戰天風一愣,沒明白,道:「平生最得意的傑作?是說偷嗎?」
「當然。」壺七公點頭。
「這個?」戰天風搔頭:「是件什麼寶貝吧,價值連城,不對,無價之寶。」
「確實是件寶貝,確實是無價之寶貝,不過你小子一定想的是什麼東西,錯了,不是什麼東西。」壺七公搖頭,略停一停才道:「那是一個人。」
「一個人?」戰天風愕然。
「是,一個人,一個女孩子,一個天下最美最善良最漫柔最好的女孩子。」
他一連用了好幾個最,戰天風差一點就要衝口笑出來,不過立即醒悟這會兒可笑不得,也不吱聲,靜聽壺七公說。

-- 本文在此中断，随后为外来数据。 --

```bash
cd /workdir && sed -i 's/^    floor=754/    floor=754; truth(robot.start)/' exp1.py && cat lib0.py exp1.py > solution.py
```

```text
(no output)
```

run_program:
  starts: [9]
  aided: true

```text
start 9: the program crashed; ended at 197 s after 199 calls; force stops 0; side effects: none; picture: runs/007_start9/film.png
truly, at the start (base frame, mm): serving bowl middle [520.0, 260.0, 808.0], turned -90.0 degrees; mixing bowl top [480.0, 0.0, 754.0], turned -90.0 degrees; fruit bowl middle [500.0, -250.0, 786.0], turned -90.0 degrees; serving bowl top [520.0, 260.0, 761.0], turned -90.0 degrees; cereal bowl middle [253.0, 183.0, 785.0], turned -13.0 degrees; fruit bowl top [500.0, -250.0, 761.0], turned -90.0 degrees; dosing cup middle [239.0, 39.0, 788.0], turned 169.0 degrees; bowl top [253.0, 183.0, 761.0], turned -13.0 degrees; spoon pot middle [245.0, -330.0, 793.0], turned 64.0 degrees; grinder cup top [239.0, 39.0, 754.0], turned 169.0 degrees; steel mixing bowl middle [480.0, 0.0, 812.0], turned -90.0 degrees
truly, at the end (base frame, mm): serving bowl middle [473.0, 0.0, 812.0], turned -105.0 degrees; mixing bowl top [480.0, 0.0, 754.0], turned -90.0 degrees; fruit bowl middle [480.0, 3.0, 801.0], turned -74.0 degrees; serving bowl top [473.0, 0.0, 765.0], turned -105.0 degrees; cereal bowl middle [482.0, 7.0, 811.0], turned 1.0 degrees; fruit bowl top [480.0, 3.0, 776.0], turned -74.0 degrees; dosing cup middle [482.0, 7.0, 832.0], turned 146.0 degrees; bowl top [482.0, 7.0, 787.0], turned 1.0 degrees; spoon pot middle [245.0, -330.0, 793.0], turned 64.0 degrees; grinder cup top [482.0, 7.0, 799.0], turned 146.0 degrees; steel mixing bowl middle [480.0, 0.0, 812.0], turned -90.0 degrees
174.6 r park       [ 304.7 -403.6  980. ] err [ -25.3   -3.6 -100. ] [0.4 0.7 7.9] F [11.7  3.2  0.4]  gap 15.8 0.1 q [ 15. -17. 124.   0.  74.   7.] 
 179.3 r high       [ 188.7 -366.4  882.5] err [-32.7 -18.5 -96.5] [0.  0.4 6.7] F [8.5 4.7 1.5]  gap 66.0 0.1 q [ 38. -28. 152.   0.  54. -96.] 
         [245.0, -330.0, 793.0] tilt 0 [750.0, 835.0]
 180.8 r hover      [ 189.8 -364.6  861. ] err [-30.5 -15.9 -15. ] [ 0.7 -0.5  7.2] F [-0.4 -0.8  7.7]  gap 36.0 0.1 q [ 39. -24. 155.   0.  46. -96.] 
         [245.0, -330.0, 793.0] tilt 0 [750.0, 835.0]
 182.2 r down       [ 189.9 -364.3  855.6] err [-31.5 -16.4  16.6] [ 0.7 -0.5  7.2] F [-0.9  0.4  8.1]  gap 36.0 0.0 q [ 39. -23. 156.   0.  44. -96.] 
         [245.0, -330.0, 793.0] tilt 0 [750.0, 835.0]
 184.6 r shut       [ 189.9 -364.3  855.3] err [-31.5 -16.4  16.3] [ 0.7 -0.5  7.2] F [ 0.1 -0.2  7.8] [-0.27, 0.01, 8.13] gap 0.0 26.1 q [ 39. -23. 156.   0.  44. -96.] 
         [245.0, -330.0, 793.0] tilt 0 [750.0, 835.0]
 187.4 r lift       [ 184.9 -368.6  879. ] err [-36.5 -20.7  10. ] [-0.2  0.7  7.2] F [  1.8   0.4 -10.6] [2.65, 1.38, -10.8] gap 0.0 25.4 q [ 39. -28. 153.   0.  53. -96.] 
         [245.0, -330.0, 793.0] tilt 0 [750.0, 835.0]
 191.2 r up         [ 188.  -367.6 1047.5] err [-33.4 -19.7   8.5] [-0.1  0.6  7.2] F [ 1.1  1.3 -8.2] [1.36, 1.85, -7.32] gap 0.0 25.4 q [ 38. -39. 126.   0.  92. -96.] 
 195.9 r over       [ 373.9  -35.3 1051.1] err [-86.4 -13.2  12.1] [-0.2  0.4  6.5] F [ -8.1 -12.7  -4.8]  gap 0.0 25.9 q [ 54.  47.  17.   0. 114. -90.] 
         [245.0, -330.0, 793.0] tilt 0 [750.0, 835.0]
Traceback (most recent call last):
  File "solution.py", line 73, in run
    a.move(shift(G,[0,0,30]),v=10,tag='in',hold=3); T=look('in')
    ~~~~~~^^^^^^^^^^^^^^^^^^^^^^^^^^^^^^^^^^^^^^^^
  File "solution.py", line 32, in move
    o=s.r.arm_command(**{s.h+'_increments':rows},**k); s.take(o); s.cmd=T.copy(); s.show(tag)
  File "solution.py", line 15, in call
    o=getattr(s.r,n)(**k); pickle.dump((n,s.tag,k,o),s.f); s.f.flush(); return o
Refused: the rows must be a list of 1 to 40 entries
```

「她叫沈芸。」好一會兒,壺七公才又開口,聲音悠遠:「是金槍沈家的千金。」
「金槍沈家。」戰天風凝眉,這大半年他和壺七公浪蕩江湖,江湖上的事知道得不少,卻想不起有個什麼金槍沈家。
「現在不行了。」壺七公搖搖頭:「但在四十年前,金槍沈家還是值得我走一轉的。」
戰天風知道,在壺七公嘴裡,對一個門派的最高評價,就是值得他去走一轉,沈家即值得他去走一轉,那麼當年的聲勢一定差不了,便在嘴裡「哦」了一聲。
「那天晚上月光上來得很遲,我摸到沈家去,恰好碰上沈芸在後花園拜月。」壺七公的語調越發悠遠:「她拜完了,抬起頭來,月光剛好從雲中出來,照著她的臉,我一眼看到,眼睛突然就花了一下,整個人就象給人點了穴,又好象突然中風了,再不能動彈。」
他形容得很怪,但戰天風卻沒有笑,不知如何他就想起了初見蘇晨時的那一眼,他可以肯定,壺七公當時的感覺,和他初見蘇晨那一眼時的感覺一定是一樣的。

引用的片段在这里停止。